Abstract: Multi-drug resistant (MDR) infections caused by pathogenic bacteria are a global health threat. Phage therapy, or the use of phage to kill bacterial pathogens infecting a host, constitutes a potential alternative approach to treating MDR infections. However, the therapeutic outcome of phage may be limited by the emergence of phage resistance during treatment and/or by physical constraints that impede phage-bacteria interactions in vivo. In this work, we evaluate the lung spatial structure effects on the phage therapy of a Pseudomonas aeruginosa (P.a.) infection. To do so, we developed a spatially structured metapopulation network model based on the geometry of the bronchial tree, including the potential for emergence of phage-resistant bacterial mutants. We model the ecological interactions between bacteria, phage, and the host innate immune system at the airway (node) level.
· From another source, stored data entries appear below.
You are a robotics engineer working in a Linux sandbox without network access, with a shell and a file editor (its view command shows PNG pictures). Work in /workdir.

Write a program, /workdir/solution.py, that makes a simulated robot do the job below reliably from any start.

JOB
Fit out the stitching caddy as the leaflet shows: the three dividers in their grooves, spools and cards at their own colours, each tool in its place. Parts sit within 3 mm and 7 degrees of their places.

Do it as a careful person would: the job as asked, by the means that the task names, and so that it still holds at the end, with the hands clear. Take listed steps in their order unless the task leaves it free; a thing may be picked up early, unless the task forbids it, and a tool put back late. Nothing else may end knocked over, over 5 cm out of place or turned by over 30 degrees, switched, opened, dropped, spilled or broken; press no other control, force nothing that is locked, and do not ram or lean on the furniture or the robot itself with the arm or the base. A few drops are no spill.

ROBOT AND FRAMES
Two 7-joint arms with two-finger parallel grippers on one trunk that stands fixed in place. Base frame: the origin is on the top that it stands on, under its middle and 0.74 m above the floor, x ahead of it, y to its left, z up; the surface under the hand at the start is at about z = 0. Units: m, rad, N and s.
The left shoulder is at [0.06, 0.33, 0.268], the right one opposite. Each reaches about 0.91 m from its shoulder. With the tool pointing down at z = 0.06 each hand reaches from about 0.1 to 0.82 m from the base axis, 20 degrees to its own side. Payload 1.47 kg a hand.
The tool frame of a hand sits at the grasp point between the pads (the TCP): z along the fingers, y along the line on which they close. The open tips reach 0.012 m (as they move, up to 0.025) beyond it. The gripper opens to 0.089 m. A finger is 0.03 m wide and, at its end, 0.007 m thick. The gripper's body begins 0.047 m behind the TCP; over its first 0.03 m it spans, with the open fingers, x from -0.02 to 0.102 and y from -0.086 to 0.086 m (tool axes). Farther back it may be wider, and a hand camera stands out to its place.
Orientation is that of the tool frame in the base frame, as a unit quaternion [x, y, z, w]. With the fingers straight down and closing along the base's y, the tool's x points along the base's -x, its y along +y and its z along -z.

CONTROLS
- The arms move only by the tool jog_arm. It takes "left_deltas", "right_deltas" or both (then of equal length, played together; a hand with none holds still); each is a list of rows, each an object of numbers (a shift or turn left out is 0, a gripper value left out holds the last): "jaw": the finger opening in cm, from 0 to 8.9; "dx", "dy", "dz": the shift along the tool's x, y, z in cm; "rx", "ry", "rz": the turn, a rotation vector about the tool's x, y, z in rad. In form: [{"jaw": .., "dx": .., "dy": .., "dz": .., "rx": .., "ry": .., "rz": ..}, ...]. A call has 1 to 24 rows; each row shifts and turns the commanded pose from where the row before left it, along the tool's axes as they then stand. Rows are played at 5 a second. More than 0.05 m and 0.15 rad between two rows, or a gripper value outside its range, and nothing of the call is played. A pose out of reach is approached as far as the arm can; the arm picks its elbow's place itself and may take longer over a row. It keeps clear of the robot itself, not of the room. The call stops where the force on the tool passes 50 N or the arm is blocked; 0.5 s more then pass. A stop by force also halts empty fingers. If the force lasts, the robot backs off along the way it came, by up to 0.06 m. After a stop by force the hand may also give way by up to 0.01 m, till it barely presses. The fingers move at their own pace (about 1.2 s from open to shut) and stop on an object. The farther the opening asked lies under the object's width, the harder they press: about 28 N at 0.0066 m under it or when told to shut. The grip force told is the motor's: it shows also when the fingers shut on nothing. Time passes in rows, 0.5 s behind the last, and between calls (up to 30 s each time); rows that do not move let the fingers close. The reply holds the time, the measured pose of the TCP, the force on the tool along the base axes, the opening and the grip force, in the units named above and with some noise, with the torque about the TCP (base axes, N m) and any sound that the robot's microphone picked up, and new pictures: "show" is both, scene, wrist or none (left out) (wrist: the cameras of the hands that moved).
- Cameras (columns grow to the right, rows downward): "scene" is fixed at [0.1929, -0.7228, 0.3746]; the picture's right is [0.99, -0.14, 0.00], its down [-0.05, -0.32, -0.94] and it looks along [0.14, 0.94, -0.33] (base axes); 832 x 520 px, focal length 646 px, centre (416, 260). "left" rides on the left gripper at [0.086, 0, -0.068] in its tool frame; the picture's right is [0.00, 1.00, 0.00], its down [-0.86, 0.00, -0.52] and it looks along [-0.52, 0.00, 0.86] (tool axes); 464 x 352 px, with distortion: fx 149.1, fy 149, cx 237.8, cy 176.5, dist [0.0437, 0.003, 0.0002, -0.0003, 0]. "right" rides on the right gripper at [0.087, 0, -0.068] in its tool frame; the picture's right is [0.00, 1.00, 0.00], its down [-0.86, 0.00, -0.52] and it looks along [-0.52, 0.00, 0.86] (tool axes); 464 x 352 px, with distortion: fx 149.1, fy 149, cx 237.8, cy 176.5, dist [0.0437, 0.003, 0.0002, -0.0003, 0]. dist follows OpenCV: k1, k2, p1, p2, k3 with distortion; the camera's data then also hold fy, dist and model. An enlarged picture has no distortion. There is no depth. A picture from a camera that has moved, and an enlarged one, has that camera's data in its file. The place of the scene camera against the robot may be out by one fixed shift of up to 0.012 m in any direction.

The model predicts the synergistic elimination of a P.a. infection due to the combined effects of phage and neutrophils given sufficiently active immune states and suitable phage life history traits. Moreover, via a combination of metapopulation simulations and theory incorporating finite volume effects, we predict that local MDR pathogens are cleared faster at distal nodes of the bronchial tree. Notably, image analysis of lung tissue time series from wild-type and innate lymphocyte depleted mice (n=13) revealed a concordant, statistically significant pattern: infection intensity cleared in the bottom before the top of the lungs. Overall, the combined use of theory, simulations, and image analysis of in vivo experiments further supports the use of phage therapy for treating acute lung infections caused by P.a. while highlighting potential limits to therapy given the spatial structure inherent in such infections.

All the scripts used to generate main and supplementary figures are written in MATLAB (R2020b).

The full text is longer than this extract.